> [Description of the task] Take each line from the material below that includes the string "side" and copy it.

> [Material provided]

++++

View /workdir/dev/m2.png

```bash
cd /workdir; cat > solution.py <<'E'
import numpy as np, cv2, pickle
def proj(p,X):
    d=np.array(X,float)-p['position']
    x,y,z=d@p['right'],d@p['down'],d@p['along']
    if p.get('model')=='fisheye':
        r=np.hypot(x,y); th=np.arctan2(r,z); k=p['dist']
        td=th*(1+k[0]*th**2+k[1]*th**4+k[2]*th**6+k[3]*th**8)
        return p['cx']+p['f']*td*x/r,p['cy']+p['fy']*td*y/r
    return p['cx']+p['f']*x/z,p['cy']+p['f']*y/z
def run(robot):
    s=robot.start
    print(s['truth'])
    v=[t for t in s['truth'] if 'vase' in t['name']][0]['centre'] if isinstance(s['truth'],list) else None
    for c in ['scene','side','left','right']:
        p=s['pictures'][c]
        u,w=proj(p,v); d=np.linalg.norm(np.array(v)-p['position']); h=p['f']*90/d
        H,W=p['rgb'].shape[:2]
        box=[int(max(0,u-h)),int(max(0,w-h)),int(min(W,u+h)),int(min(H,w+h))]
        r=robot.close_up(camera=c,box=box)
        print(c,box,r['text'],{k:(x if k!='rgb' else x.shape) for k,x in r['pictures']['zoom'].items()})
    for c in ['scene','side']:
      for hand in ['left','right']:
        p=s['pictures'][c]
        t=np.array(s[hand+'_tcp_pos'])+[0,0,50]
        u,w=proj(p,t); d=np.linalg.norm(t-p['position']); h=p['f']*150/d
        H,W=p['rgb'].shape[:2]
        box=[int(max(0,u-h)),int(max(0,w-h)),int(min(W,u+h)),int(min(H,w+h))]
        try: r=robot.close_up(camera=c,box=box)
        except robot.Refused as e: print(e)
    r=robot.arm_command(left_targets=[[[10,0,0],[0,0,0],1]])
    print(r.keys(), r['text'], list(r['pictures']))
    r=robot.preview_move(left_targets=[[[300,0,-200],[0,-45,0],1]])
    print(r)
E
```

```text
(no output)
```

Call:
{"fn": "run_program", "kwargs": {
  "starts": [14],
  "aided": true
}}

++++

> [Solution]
    for c in ['scene','side','left','right']:
    for c in ['scene','side']:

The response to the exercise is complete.